Pour mieux comprendre les enjeux juridiques liés à ce processus, nous avons cherché des réponses auprès de la professeure Valérie-Laure Benabou, spécialisée en propriété intellectuelle, numérique et technologie avancée. Partant de l’exemple du clip audio de Jay-Z reprenant Hamlet, voici quelques explications :
“Ici, ce qui a été diffusé, c’est quelque chose qu’a créé Shakespeare et non pas Jay-Z, et qui est aujourd’hui tombé dans le domaine public. D’un point de vue du droit d’auteur, il n’y a pas de souci puisque l’œuvre ‘Hamlet’ n’est plus protégée. Si on avait mis dans la bouche de Jay-Z les paroles d’un autre artiste, il y aurait pu y avoir une atteinte aux droits d’auteur de la personne dont les paroles ont été réutilisées.

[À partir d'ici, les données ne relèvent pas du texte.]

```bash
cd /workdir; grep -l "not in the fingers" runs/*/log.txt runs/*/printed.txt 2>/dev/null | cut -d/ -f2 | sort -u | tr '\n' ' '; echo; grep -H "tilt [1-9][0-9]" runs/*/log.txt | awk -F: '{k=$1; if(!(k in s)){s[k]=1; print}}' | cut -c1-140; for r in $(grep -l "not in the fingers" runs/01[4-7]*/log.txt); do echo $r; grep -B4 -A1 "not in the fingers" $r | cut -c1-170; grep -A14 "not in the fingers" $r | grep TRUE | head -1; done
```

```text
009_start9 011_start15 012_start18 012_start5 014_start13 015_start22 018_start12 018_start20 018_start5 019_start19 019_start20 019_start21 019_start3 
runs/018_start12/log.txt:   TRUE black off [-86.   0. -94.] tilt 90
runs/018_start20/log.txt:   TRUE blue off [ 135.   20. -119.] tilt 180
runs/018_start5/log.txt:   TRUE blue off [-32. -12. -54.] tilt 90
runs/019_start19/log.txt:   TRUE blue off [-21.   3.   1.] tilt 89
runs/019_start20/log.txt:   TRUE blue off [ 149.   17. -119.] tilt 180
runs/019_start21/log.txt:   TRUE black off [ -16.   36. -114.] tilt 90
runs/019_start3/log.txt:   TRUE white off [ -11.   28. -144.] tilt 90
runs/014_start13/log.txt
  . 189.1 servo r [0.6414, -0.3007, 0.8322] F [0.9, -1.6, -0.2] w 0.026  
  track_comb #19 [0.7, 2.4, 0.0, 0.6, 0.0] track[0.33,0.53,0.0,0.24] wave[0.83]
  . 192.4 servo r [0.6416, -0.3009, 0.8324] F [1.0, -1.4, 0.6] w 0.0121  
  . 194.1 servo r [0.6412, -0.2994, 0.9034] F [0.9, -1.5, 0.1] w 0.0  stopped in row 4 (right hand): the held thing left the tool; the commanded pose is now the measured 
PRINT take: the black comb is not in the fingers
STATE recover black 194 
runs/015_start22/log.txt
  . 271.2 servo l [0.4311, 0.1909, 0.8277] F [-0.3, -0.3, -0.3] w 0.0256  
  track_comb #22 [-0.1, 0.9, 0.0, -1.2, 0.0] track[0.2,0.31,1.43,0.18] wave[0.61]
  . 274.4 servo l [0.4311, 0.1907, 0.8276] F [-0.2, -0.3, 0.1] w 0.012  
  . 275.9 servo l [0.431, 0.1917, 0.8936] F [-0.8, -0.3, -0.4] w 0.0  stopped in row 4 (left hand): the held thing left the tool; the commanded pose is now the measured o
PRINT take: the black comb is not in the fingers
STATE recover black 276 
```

La voix d’un artiste peut être protégée en tant qu’un élément de sa personnalité, en la rattachant à celle-ci, mais la voix ne constitue pas une prestation d’un artiste interprète. Sa voix, c’est lui, sa prestation, c’est ce qu’il chante ou danse par exemple.”
Aucune intention de nuire
Au-delà de la question de la protection par le droit d’auteur, c’est la nature du contenu détourné qui doit être au centre des attentions. Comme nous le disions, le danger principal des deepfakes réside dans le détournement de la voix à des fins malveillantes.
“Évidemment, toute la question se pose dans le cas où le message véhiculé pose problème : s’il s’agit par exemple de fausses allégations, d’un appel à la haine raciale ou autre. Dans ces cas précis, on porte atteinte à l’image de la personne”, explique la professeure.
Dans l’une des vidéos litigieuses, la description mentionnait que le clip audio avait été “entièrement généré par ordinateur en utilisant un modèle de synthèse vocale formé sur les modèles vocaux de Jay-Z”. Son créateur a donc pris soin de rappeler que ce clip audio n’avait rien de réel, de sorte qu’aucune confusion ne puisse être faite.
L’intention de la personne à l’origine de la deepfake est donc évidemment à prendre en considération dans la mesure où il est à l’origine de la création et que l’IA n’est que l’outil utilisé pour la créer. C’est ainsi que le créateur de Vocal Synthesis s’est justifié auprès du blog Waxy :
“J’ai créé cette chaîne parce que je voulais montrer que les deepfakes ne sont pas exclusivement conçus à des fins malveillantes. Je pense que cette technologie cache actuellement un fort potentiel en termes d’amusement et de divertissement.”
Au-delà de l’intention humoristique, le créateur de Vocal Synthesis n’a en aucun cas créé ces vidéos à des fins commerciales, aucune d’entre elles n’étant monétisée. Ici, donc, les possibilités de recours pour Jay-Z semblent limitées, même s’il faut reconnaître que de tels trucages soulèvent aussi des questions éthiques et morales.
Pour autant, le réel danger de ce genre de manipulations réside dans les capacités de l’intelligence artificielle. Le cadre juridique régulant les créations par IA n’est pas près de s’arrêter d’évoluer, avec notamment l’apparition des logiciels d’apprentissage autonomes rattachés à l’intelligence artificielle et qui sont capables d’apprendre sans qu’un programme ou l’intervention de l’homme ne soient déterminants.
Le temps où l’ordinateur était au service de la création, comme le pinceau est au service du peintre ou la guitare au service du musicien, semble être révolu, au possible détriment des artistes.